Gradient-Free Continual Learning in Spiking Neural Networks via Inter-Spike Interval Regularization

A research team led by Samrendra Roy and Kazuma Kobayashi has introduced ISI-CV, a breakthrough method for enabling Spiking Neural Networks (SNNs) to learn continuously without forgetting. The core innovation is a gradient-free synaptic importance metric derived from the regularity of a neuron's firing pattern—specifically, the Coefficient of Variation (CV) of its Inter-Spike Intervals. Neurons that fire with high regularity (low CV) are deemed to encode stable, task-relevant features and are protected from being overwritten during new learning. In contrast, neurons with irregular firing are allowed to adapt freely to new tasks. This approach sidesteps the need for backpropagation, making it natively compatible with neuromorphic hardware that uses only spike time counters and integer arithmetic.

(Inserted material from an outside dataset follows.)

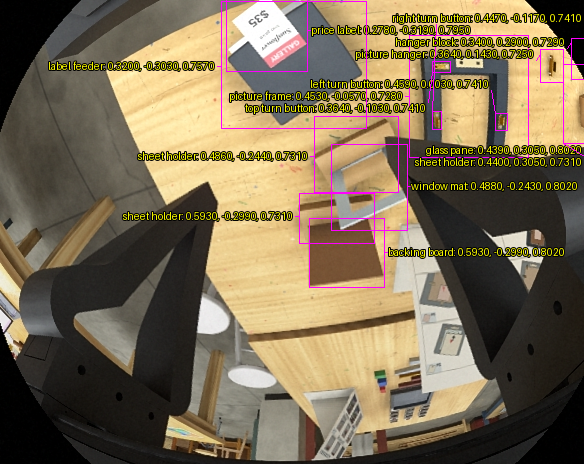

In rigorous testing across four benchmarks, including Split-MNIST and real Dynamic Vision Sensor (DVS) event data, ISI-CV demonstrated exceptional performance. It achieved near-perfect scores with zero forgetting (AF = 0.000) on Split-MNIST and Split-FashionMNIST, and significantly outperformed gradient-based methods like Elastic Weight Consolidation on the challenging N-MNIST dataset with real neuromorphic data. On N-MNIST, where gradient-based methods failed, ISI-CV maintained high accuracy (AA = 0.820) with low forgetting (AF = 0.221). The method's hardware-friendly design and proven efficacy solve a critical roadblock in deploying adaptable, low-power AI systems in dynamic real-world environments, from industrial monitoring to edge devices.